A “racionalização” da vida política (burocratização), da empresa capitalista (administração), da vida cotidiana (ascetismo calvinista ou puritano), a descorporalização da subjetividade (com seus efeitos alienantes tanto do trabalho vivo – criticado por Marx -, como em suas pulsões analisado por Freud), a não-eticidade de toda gestão econômica ou política (entendida só como engenharia técnica), a supressão da razão prático-comunicativa substituída pela razão instrumental, a individualidade solipsista que nega a comunidade, etc., são exemplos de diversos momentos negados pela indicada simplificação formal de sistemas aparentemente necessária para uma “gestão” da “centralidade” do sistema-mundo que a Europa se viu obrigada a realizar peremptoriamente.
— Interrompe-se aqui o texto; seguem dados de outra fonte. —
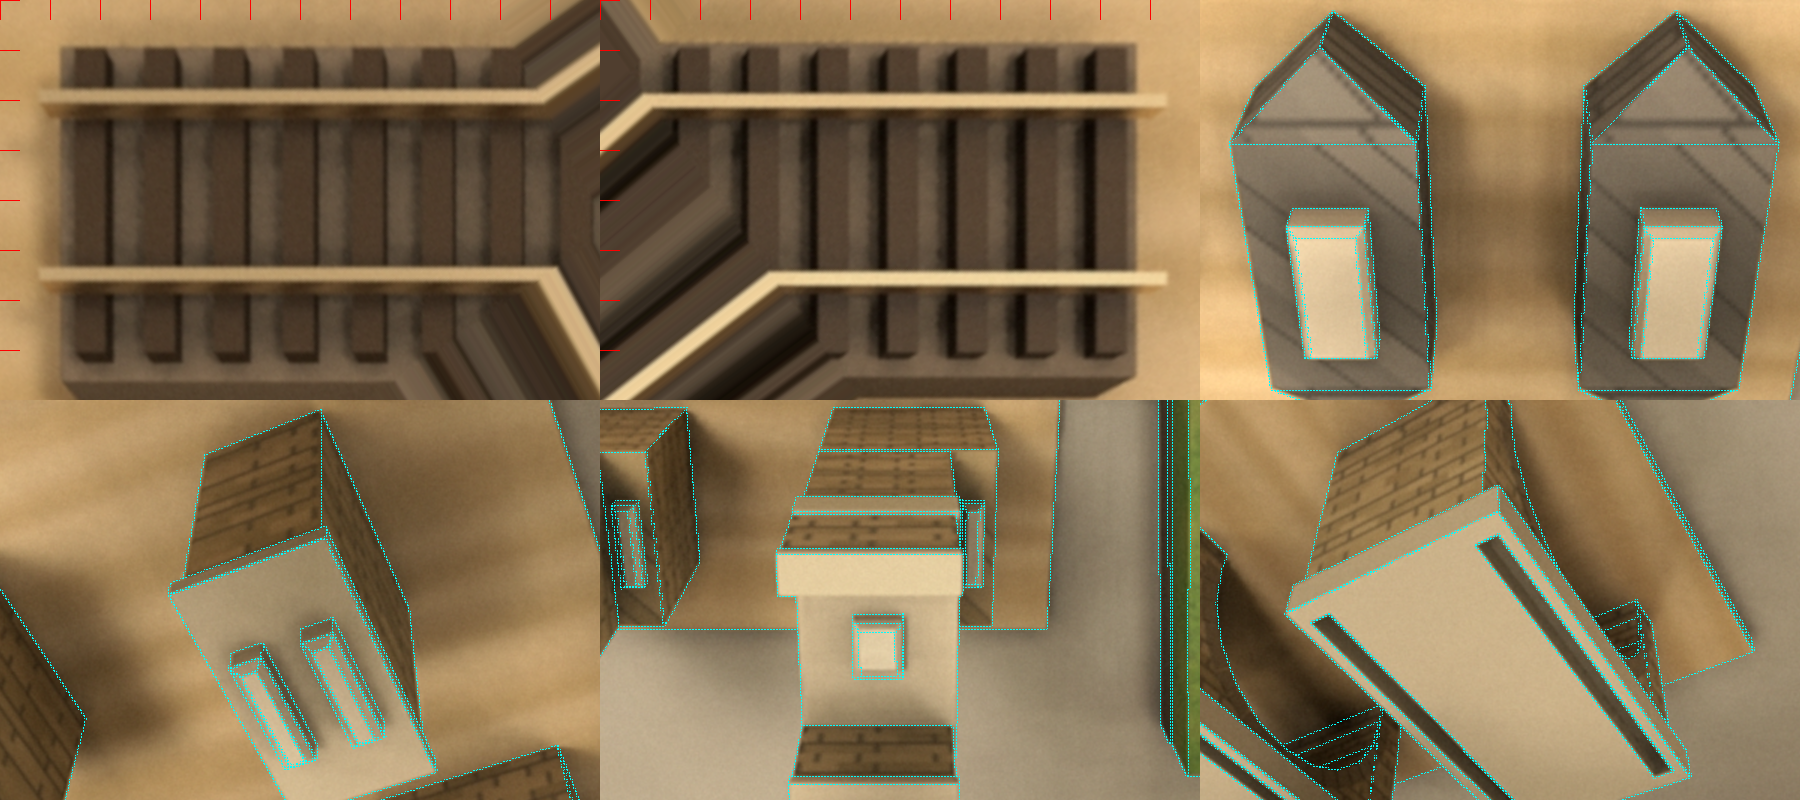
Capitalismo, liberalismo, dualismo (sem valorizar a corporalidade), instrumentalismo (o tecnologismo da razão instrumental), etc., são efeitos do manejo dessa função que coube a Europa como “centro” do sistema-mundo. Efeitos que se tomam sistemas, que terminam se totalizando. A vida humana, a qualidade por excelência, foi imolada a quantidade. (2000, p. 64)
A envergadura teórica e prática do que tem sido produzido pelos povos indígenas a partir de sua ética ancestral precisa ter sua pertinência reconhecida pela academia como tem sido fora dela, nos espaços das ruas e das incidências políticas pois as lutas organizadas organicamente e de maneira autônoma a partir do campesinato indigena, possuem significado ainda maior por incluírem no debate e nas ações seus territórios originários. Há que se considerar seus biomas envolventes como topos de produção de estruturas econômicas anticapitalistas, de epistemes criativas, de sentipensares e de reprodução da vida no sentido mais abrangente possível num giro eco-corpo-territorial. A proposta aqui é nos situar a partir destes que lutam desde o primeiro momento da colonização por sua comunidade e seu território. Veronica Gago considera que este método de construção conceitual faz toda a diferença:
Quero chamar a atenção para algumas questões de método sobre o pensar situado (…) Porque se algo nos ensinou a história das rebeldias, de suas conquistas e fracassos, é que a potência do pensamento sempre tem corpo. E nesse corpo se congregam experiências, expectativas, recursos, trajetórias e memórias. Um pensar situado é inevitavelmente parcial. Parcial não significa uma pequena parte, um fragmento ou um estilhaço, mas sim um retalho em uma arte de bricolagem, uma montagem específica. Como tal, funciona como um ponto de entrada, uma perspectiva, que singulariza uma experiência. Um pensar situado é um processo (…) que inaugurou uma paisagem capaz de sustentar novos territórios existenciais. Um pensar situado é inevitavelmente um pensar internacionalista. Cada situação é uma imagem do mundo, uma totalidade aberta ao sabor do conceito e à empiria infinita do detalhe. Assim se trama um transnacionalismo que é prática cartográfica e que constrói ressonância mundial a partir do Sul. Tem sua força enraizada na América Latina, em camadas múltiplas de insurgências e rebeliões. (2020, p. 8)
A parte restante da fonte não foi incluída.